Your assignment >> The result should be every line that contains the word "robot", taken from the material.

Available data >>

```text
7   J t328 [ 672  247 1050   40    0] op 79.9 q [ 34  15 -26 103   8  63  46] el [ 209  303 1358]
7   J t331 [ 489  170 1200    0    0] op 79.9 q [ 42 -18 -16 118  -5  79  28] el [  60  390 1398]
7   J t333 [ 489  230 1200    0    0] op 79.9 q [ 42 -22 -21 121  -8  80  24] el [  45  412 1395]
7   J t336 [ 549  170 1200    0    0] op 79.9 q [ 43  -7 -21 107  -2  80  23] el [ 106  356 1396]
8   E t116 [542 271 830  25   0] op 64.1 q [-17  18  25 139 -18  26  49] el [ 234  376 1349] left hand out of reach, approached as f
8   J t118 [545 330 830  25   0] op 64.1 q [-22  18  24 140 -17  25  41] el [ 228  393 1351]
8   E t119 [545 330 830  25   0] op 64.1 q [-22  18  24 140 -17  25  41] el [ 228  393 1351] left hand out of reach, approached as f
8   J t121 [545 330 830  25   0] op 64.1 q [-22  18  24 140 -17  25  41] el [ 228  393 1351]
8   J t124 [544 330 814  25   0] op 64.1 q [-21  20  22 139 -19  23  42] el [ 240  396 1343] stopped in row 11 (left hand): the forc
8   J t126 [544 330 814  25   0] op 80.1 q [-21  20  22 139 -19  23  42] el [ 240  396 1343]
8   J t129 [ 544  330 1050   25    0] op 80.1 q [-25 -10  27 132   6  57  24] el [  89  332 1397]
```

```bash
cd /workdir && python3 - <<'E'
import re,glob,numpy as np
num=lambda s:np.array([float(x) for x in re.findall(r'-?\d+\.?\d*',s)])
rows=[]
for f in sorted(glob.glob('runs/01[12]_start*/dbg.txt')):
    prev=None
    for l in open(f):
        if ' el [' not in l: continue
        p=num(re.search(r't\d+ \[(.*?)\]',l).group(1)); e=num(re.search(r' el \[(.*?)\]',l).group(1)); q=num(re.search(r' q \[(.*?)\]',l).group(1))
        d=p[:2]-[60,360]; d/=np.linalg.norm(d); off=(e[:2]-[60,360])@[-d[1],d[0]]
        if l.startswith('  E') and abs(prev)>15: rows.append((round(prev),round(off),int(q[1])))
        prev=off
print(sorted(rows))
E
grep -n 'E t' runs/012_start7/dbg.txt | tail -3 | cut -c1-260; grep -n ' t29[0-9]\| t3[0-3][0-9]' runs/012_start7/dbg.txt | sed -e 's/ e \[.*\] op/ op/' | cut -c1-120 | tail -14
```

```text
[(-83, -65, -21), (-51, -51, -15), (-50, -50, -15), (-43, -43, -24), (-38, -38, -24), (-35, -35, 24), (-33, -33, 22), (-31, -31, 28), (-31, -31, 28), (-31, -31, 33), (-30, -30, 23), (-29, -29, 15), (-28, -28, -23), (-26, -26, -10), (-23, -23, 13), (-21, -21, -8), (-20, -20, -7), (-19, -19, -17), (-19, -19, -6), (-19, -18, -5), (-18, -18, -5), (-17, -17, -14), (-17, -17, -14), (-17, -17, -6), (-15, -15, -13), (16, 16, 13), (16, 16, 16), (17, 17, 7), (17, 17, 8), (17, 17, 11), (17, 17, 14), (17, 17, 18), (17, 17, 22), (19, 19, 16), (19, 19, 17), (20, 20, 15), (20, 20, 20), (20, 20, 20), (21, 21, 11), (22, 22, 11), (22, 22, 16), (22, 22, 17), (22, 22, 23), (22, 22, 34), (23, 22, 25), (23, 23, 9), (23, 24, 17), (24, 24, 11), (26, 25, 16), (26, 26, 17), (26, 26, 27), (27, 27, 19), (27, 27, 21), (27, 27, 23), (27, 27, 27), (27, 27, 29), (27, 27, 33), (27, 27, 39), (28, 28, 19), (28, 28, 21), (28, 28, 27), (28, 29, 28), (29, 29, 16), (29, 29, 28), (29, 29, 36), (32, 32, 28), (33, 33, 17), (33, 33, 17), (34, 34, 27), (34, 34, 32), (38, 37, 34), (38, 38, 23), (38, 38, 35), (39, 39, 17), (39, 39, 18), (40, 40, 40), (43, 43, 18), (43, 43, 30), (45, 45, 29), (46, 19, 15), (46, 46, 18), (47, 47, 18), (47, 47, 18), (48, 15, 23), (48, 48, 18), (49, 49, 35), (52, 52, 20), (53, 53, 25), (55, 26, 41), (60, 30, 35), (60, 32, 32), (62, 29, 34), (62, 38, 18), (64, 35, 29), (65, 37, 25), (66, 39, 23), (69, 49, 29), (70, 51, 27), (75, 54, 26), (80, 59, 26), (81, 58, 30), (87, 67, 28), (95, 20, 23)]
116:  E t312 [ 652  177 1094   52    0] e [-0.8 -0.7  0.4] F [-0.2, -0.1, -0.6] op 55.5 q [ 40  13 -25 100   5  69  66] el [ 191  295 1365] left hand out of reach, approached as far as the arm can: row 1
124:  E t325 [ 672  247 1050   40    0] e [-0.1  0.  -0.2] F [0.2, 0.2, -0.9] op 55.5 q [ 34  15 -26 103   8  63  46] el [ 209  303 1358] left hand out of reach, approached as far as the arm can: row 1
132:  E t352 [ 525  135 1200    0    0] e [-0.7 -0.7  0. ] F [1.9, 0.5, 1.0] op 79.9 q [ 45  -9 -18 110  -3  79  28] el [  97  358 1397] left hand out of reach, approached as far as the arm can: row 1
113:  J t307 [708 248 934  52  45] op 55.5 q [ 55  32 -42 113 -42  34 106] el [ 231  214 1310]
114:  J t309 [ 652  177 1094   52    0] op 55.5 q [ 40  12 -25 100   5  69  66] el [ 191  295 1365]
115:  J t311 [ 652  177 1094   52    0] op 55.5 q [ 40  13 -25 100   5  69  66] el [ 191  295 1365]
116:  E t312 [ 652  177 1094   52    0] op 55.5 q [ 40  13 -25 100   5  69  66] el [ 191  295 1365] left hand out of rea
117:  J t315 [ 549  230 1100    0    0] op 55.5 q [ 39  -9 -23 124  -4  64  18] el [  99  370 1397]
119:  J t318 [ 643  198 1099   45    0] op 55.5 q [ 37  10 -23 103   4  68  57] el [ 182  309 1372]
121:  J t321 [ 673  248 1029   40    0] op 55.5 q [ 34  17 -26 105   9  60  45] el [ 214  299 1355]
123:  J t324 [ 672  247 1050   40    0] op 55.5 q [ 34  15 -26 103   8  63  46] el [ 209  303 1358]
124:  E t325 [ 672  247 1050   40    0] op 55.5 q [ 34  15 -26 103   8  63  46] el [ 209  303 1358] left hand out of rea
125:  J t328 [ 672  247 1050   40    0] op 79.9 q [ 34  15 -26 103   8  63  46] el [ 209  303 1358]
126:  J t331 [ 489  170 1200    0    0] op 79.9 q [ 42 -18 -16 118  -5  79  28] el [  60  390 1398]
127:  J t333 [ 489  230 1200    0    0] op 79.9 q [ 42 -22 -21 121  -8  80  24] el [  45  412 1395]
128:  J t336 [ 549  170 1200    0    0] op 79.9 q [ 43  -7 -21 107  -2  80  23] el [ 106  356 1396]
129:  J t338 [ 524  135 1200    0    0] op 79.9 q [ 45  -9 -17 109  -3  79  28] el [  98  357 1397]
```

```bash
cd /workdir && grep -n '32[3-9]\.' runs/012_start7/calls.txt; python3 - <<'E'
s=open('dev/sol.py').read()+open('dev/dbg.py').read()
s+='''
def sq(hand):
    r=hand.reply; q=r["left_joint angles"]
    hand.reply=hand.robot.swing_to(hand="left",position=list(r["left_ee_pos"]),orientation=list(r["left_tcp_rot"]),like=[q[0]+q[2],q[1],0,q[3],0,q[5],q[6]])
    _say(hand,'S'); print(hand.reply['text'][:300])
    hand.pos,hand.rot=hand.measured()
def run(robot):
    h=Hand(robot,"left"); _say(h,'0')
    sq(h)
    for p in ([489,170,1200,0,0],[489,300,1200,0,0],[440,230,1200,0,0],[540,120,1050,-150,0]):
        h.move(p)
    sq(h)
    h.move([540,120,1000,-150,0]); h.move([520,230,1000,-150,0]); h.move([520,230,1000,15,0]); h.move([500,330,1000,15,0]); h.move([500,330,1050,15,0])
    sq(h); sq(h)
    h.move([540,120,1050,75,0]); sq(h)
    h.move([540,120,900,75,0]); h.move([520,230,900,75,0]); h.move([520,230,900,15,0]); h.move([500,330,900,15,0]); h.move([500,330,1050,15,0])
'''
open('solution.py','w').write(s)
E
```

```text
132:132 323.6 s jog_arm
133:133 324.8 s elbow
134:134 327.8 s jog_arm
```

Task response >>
    hand.reply=hand.robot.swing_to(hand="left",position=list(r["left_ee_pos"]),orientation=list(r["left_tcp_rot"]),like=[q[0]+q[2],q[1],0,q[3],0,q[5],q[6]])
def run(robot):
    h=Hand(robot,"left"); _say(h,'0')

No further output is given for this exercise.